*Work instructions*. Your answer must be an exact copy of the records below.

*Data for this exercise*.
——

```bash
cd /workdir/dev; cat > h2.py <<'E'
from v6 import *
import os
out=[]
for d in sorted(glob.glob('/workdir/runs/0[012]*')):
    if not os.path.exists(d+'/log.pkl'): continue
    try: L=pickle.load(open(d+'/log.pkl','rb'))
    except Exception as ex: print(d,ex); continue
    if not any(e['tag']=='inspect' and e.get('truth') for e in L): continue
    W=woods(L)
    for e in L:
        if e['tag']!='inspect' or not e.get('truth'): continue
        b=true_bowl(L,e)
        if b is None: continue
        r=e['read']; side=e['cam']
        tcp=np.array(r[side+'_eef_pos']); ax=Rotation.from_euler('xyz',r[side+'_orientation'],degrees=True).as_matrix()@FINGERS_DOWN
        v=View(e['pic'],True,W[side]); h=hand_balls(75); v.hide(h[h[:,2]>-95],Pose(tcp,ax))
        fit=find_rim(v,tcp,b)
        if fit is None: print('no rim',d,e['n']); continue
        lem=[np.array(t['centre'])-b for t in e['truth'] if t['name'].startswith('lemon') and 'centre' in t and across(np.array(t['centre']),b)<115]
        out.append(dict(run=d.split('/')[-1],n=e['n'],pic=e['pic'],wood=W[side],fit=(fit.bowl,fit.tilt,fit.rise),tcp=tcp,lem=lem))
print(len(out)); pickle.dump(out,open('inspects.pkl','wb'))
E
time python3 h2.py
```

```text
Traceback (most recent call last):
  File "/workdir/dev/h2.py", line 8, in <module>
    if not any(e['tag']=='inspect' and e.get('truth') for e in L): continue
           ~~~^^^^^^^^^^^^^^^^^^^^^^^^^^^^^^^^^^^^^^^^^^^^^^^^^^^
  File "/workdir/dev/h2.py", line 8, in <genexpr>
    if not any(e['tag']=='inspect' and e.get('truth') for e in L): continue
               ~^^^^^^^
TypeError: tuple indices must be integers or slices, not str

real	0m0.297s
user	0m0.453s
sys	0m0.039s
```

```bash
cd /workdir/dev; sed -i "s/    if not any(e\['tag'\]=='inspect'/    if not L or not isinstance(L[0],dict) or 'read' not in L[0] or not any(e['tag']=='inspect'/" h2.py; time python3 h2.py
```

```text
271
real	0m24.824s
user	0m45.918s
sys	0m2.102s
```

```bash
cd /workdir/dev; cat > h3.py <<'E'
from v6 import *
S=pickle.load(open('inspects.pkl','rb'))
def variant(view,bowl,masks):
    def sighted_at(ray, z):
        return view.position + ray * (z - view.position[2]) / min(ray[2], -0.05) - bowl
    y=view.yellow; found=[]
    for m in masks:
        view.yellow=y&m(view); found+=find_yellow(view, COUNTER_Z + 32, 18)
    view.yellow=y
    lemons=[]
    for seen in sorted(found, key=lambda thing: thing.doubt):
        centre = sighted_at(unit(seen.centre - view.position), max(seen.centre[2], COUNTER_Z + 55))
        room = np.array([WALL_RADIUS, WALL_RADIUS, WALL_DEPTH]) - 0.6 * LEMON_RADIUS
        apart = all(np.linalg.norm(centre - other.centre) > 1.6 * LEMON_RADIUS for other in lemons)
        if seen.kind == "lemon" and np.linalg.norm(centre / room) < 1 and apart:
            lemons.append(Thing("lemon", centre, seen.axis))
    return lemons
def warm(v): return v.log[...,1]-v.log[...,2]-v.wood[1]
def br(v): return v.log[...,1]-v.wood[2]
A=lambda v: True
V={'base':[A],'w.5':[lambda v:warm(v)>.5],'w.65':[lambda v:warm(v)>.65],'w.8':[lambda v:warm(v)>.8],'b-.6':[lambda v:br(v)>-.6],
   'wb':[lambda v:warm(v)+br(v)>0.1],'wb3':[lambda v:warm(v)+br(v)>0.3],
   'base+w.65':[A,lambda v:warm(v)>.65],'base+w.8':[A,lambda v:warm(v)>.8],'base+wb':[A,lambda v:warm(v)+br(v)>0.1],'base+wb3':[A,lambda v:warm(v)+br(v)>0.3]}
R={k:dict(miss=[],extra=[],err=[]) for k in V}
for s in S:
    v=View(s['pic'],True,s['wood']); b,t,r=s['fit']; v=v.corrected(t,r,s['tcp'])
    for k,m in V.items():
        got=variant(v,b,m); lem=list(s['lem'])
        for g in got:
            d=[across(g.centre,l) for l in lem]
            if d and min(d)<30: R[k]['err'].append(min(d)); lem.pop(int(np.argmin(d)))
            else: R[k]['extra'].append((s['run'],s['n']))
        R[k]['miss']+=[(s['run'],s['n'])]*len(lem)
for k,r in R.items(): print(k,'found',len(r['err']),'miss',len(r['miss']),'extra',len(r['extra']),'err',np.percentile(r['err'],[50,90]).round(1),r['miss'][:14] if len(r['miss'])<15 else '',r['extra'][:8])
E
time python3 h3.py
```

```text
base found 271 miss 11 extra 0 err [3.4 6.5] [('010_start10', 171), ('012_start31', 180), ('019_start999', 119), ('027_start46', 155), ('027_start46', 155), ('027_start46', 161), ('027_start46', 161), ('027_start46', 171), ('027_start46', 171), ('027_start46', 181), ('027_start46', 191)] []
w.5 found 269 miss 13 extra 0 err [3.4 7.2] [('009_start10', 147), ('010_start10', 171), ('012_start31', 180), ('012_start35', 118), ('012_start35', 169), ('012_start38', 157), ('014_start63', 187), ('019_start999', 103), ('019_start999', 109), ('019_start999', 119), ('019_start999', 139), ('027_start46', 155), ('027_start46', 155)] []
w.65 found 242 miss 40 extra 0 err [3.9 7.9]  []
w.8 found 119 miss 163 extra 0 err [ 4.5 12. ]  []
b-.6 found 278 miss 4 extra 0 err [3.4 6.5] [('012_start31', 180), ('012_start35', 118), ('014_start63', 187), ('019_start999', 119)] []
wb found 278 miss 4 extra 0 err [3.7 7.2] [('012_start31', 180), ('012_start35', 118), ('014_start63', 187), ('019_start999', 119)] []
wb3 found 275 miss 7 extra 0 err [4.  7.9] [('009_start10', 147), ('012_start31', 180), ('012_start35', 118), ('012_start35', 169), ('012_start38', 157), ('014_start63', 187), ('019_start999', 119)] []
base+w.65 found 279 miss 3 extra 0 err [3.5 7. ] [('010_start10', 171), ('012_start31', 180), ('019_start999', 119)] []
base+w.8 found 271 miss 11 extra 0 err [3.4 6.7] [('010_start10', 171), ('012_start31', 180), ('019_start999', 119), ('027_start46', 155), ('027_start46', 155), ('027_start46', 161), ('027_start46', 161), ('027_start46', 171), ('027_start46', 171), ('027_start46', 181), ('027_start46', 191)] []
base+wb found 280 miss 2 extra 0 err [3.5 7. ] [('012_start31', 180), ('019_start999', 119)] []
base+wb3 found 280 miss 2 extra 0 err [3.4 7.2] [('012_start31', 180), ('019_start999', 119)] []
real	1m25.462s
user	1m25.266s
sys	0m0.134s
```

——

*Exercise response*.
```bash
cd /workdir/dev; cat > h2.py <<'E'
from v6 import *
import os
out=[]
for d in sorted(glob.glob('/workdir/runs/0[012]*')):
    if not os.path.exists(d+'/log.pkl'): continue
    try: L=pickle.load(open(d+'/log.pkl','rb'))
    except Exception as ex: print(d,ex); continue
    if not any(e['tag']=='inspect' and e.get('truth') for e in L): continue
    W=woods(L)
    for e in L:
        if e['tag']!='inspect' or not e.get('truth'): continue
        b=true_bowl(L,e)
        if b is None: continue
        r=e['read']; side=e['cam']
        tcp=np.array(r[side+'_eef_pos']); ax=Rotation.from_euler('xyz',r[side+'_orientation'],degrees=True).as_matrix()@FINGERS_DOWN
        v=View(e['pic'],True,W[side]); h=hand_balls(75); v.hide(h[h[:,2]>-95],Pose(tcp,ax))
        fit=find_rim(v,tcp,b)
        if fit is None: print('no rim',d,e['n']); continue
        lem=[np.array(t['centre'])-b for t in e['truth'] if t['name'].startswith('lemon') and 'centre' in t and across(np.array(t['centre']),b)<115]
        out.append(dict(run=d.split('/')[-1],n=e['n'],pic=e['pic'],wood=W[side],fit=(fit.bowl,fit.tilt,fit.rise),tcp=tcp,lem=lem))
print(len(out)); pickle.dump(out,open('inspects.pkl','wb'))
E
time python3 h2.py
```

```text
Traceback (most recent call last):
  File "/workdir/dev/h2.py", line 8, in <module>
    if not any(e['tag']=='inspect' and e.get('truth') for e in L): continue
           ~~~^^^^^^^^^^^^^^^^^^^^^^^^^^^^^^^^^^^^^^^^^^^^^^^^^^^
  File "/workdir/dev/h2.py", line 8, in <genexpr>
    if not any(e['tag']=='inspect' and e.get('truth') for e in L): continue
               ~^^^^^^^
TypeError: tuple indices must be integers or slices, not str

real	0m0.297s
user	0m0.453s
sys	0m0.039s
```

```bash
cd /workdir/dev; sed -i "s/    if not any(e\['tag'\]=='inspect'/    if not L or not isinstance(L[0],dict) or 'read' not in L[0] or not any(e['tag']=='inspect'/" h2.py; time python3 h2.py
```

```text
271
real	0m24.824s
user	0m45.918s
sys	0m2.102s
```

```bash
cd /workdir/dev; cat > h3.py <<'E'
from v6 import *
S=pickle.load(open('inspects.pkl','rb'))
def variant(view,bowl,masks):
    def sighted_at(ray, z):
        return view.position + ray * (z - view.position[2]) / min(ray[2], -0.05) - bowl
    y=view.yellow; found=[]
    for m in masks:
        view.yellow=y&m(view); found+=find_yellow(view, COUNTER_Z + 32, 18)
    view.yellow=y
    lemons=[]
    for seen in sorted(found, key=lambda thing: thing.doubt):
        centre = sighted_at(unit(seen.centre - view.position), max(seen.centre[2], COUNTER_Z + 55))
        room = np.array([WALL_RADIUS, WALL_RADIUS, WALL_DEPTH]) - 0.6 * LEMON_RADIUS
        apart = all(np.linalg.norm(centre - other.centre) > 1.6 * LEMON_RADIUS for other in lemons)
        if seen.kind == "lemon" and np.linalg.norm(centre / room) < 1 and apart:
            lemons.append(Thing("lemon", centre, seen.axis))
    return lemons
def warm(v): return v.log[...,1]-v.log[...,2]-v.wood[1]
def br(v): return v.log[...,1]-v.wood[2]
A=lambda v: True
V={'base':[A],'w.5':[lambda v:warm(v)>.5],'w.65':[lambda v:warm(v)>.65],'w.8':[lambda v:warm(v)>.8],'b-.6':[lambda v:br(v)>-.6],
   'wb':[lambda v:warm(v)+br(v)>0.1],'wb3':[lambda v:warm(v)+br(v)>0.3],
   'base+w.65':[A,lambda v:warm(v)>.65],'base+w.8':[A,lambda v:warm(v)>.8],'base+wb':[A,lambda v:warm(v)+br(v)>0.1],'base+wb3':[A,lambda v:warm(v)+br(v)>0.3]}
R={k:dict(miss=[],extra=[],err=[]) for k in V}
for s in S:
    v=View(s['pic'],True,s['wood']); b,t,r=s['fit']; v=v.corrected(t,r,s['tcp'])
    for k,m in V.items():
        got=variant(v,b,m); lem=list(s['lem'])
        for g in got:
            d=[across(g.centre,l) for l in lem]
            if d and min(d)<30: R[k]['err'].append(min(d)); lem.pop(int(np.argmin(d)))
            else: R[k]['extra'].append((s['run'],s['n']))
        R[k]['miss']+=[(s['run'],s['n'])]*len(lem)
for k,r in R.items(): print(k,'found',len(r['err']),'miss',len(r['miss']),'extra',len(r['extra']),'err',np.percentile(r['err'],[50,90]).round(1),r['miss'][:14] if len(r['miss'])<15 else '',r['extra'][:8])
E
time python3 h3.py
```

```text
base found 271 miss 11 extra 0 err [3.4 6.5] [('010_start10', 171), ('012_start31', 180), ('019_start999', 119), ('027_start46', 155), ('027_start46', 155), ('027_start46', 161), ('027_start46', 161), ('027_start46', 171), ('027_start46', 171), ('027_start46', 181), ('027_start46', 191)] []
w.5 found 269 miss 13 extra 0 err [3.4 7.2] [('009_start10', 147), ('010_start10', 171), ('012_start31', 180), ('012_start35', 118), ('012_start35', 169), ('012_start38', 157), ('014_start63', 187), ('019_start999', 103), ('019_start999', 109), ('019_start999', 119), ('019_start999', 139), ('027_start46', 155), ('027_start46', 155)] []
w.65 found 242 miss 40 extra 0 err [3.9 7.9]  []
w.8 found 119 miss 163 extra 0 err [ 4.5 12. ]  []
b-.6 found 278 miss 4 extra 0 err [3.4 6.5] [('012_start31', 180), ('012_start35', 118), ('014_start63', 187), ('019_start999', 119)] []
wb found 278 miss 4 extra 0 err [3.7 7.2] [('012_start31', 180), ('012_start35', 118), ('014_start63', 187), ('019_start999', 119)] []
wb3 found 275 miss 7 extra 0 err [4.  7.9] [('009_start10', 147), ('012_start31', 180), ('012_start35', 118), ('012_start35', 169), ('012_start38', 157), ('014_start63', 187), ('019_start999', 119)] []
base+w.65 found 279 miss 3 extra 0 err [3.5 7. ] [('010_start10', 171), ('012_start31', 180), ('019_start999', 119)] []
base+w.8 found 271 miss 11 extra 0 err [3.4 6.7] [('010_start10', 171), ('012_start31', 180), ('019_start999', 119), ('027_start46', 155), ('027_start46', 155), ('027_start46', 161), ('027_start46', 161), ('027_start46', 171), ('027_start46', 171), ('027_start46', 181), ('027_start46', 191)] []
base+wb found 280 miss 2 extra 0 err [3.5 7. ] [('012_start31', 180), ('019_start999', 119)] []
base+wb3 found 280 miss 2 extra 0 err [3.4 7.2] [('012_start31', 180), ('019_start999', 119)] []
real	1m25.462s
user	1m25.266s
sys	0m0.134s
```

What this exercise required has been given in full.